Revenue 243,027 100.0% 224,649 100.0% 8.2%
valalife business revenue 102,178 42.0% 16,367 7.3% 524.3%
Credit facilitation and service fee 33,274 13.7% 58,607 26.1% (43.2%)
SaaS service fee 36,733 15.1% 75,024 33.4% (51.0%)
Children’s entertainment business
revenue 29,048 12.0% 31,447 14.0% (7.6%)
Other revenue 41,794 17.2% 43,204 19.2% (3.3%)
Operating loss for the year (154,297) (61,125) 152.4%
Net loss for the year (151,096) (69,018) 118.9%
Non-IFRS adjusted operating loss
for the year(1) (97,876) (43,052) 127.3%
Non-IFRS adjusted net loss
for the year(2) (98,506) (40,775) 141.6%

Notes:

  • (1) Non-IFRS adjusted operating loss for the year is defined as operating loss for the years ended 31 December 2025 and 2024 excluding share-based compensation expenses, fair value loss of financial assets at fair value through profit or loss (“ FVPL ”), loss on the disposal of property, plant and equipment and intangible assets, loss on the disposal of subsidiaries and other losses. For details, please refer to the section headed “Non-IFRS measures” below.

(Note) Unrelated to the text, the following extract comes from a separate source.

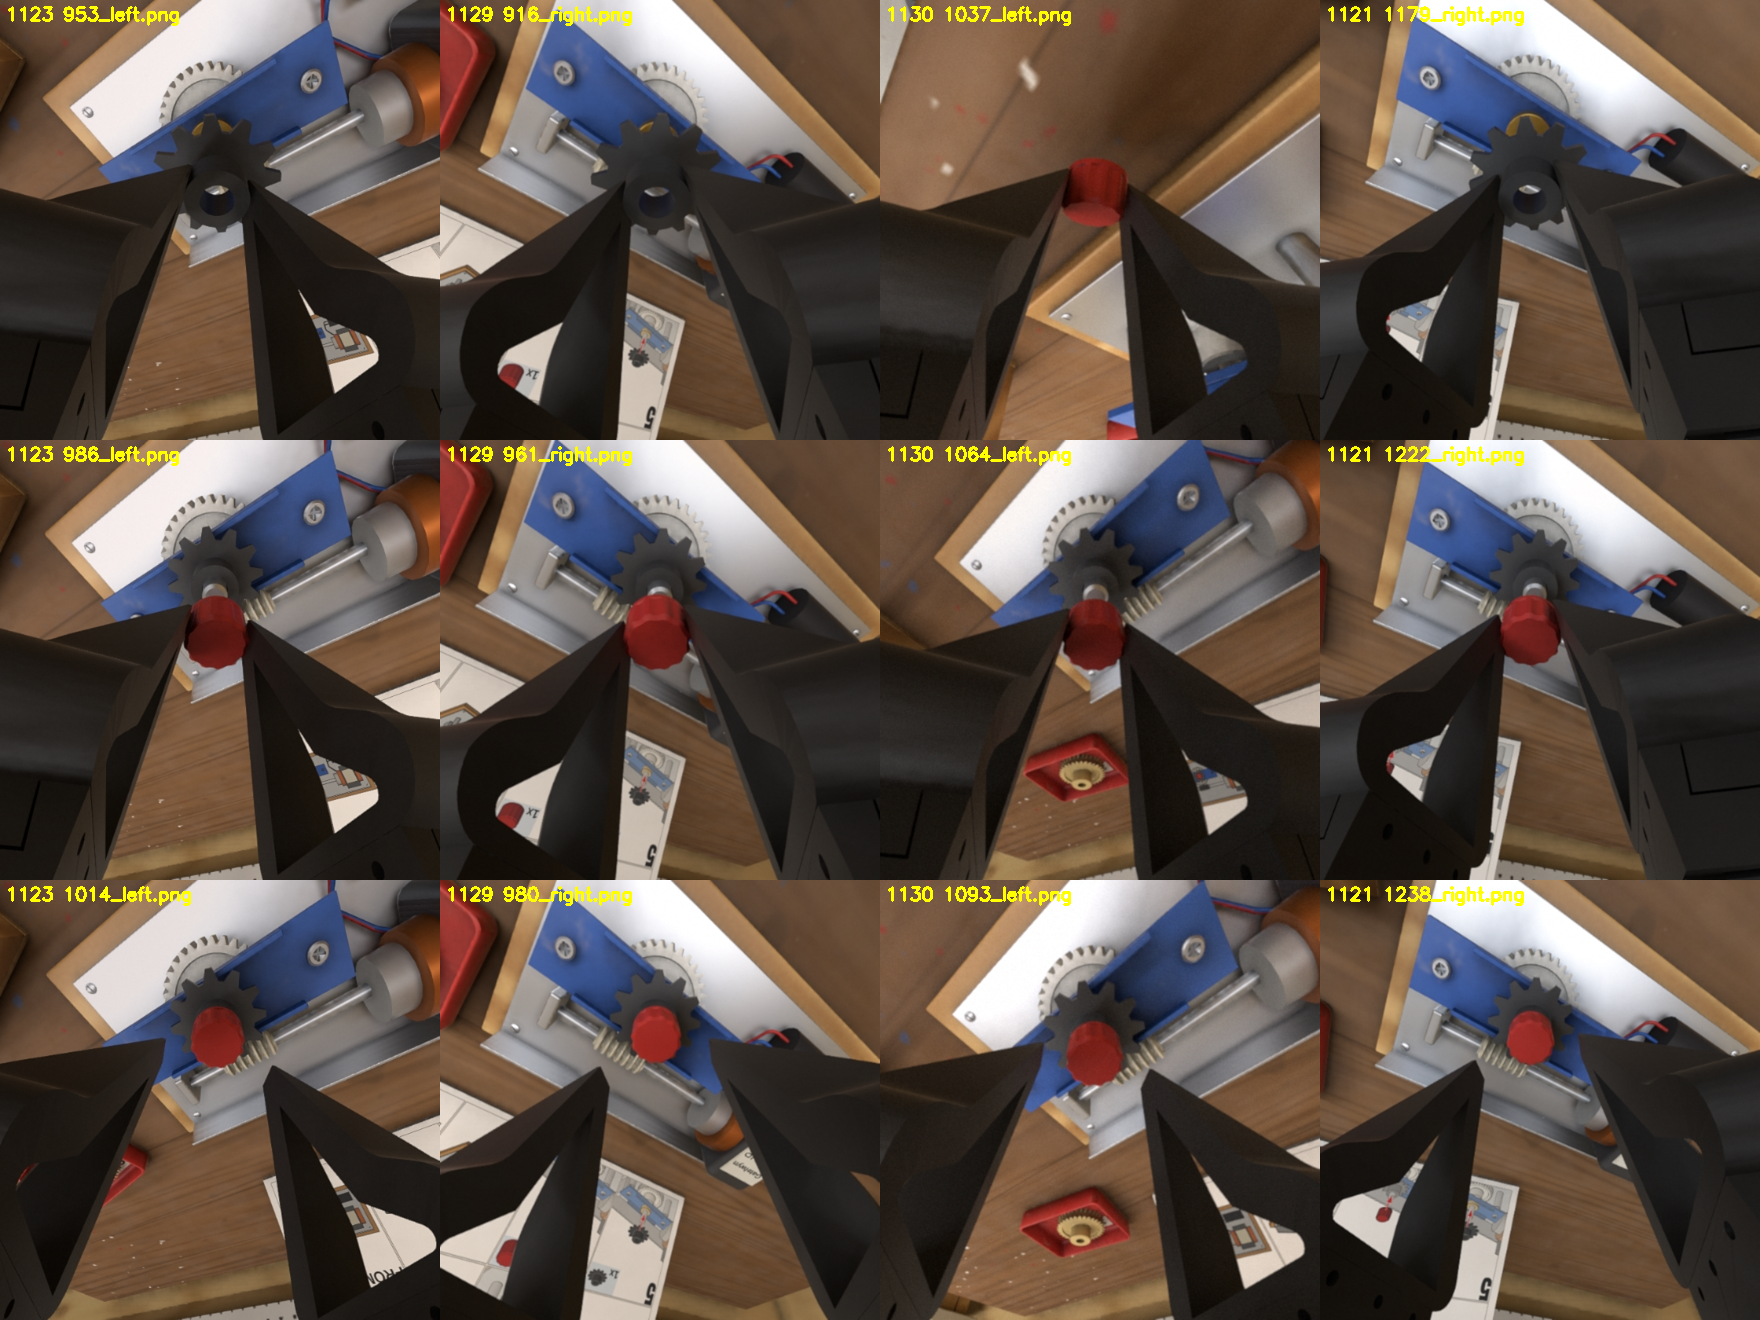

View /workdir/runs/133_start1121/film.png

  • (2) Non-IFRS adjusted net loss for the year is defined as net loss for the years ended 31 December 2025 and 2024 excluding share-based compensation expenses, fair value loss/(gain) of financial assets/ liabilities at FVPL, loss on disposal of property, plant and equipment and intangible assets, loss on disposal of subsidiaries and other losses. For details, please refer to the section headed “Non-IFRS measures” below.

1. valalife business

The Group actively expanded its automobile business incubated from the camping business and combined the two to establish the valalife business. The valalife business principally generates sales income through the sale of vala automobile and vala automobile lifestyle products. Revenue from the valalife business increased by approximately 524.3% from approximately RMB16.4 million for the year ended 31 December 2024 to approximately RMB102.2 million for the year ended 31 December 2025.

– 8 –

2. SaaS business

Our SaaS business mainly consists of the Little Blue Book business and the smart retail business as well as the bank operations management business. Little Blue Book is an intelligent sales growth cloud platform that generates subscription income from corporate customers and individual users. Our smart retail business mainly provides new retail digital transformation solutions to chain retail enterprises and merchants, and generates income based on customer usage (such as transaction amounts and cloud service usage). The bank operations management business mainly provides full-process back-office operation management services to financial institutions such as banks. Revenue from the SaaS business decreased by approximately 51.0% from approximately RMB75.0 million for the year ended 31 December 2024 to approximately RMB36.7 million for the year ended 31 December 2025, primarily due to the completion of a placing of the 10.16% shareholding held by the Group in China Netcom Technology Holdings Limited (“ China Netcom ”) on 9 June 2025, and the completion of the sale of the remaining 29% shareholding in China Netcom on 15 July 2025, and from 9 June 2025 onwards, China Netcom ceased to be a subsidiary of the Group, and therefore revenue from the smart retail business operated by China Netcom decreased significantly as compared to last year. For further details about the Group’s disposal of its shares held in China Netcom (including the said placing), please refer to the sections headed “Material Acquisition and Disposal” in this results announcement.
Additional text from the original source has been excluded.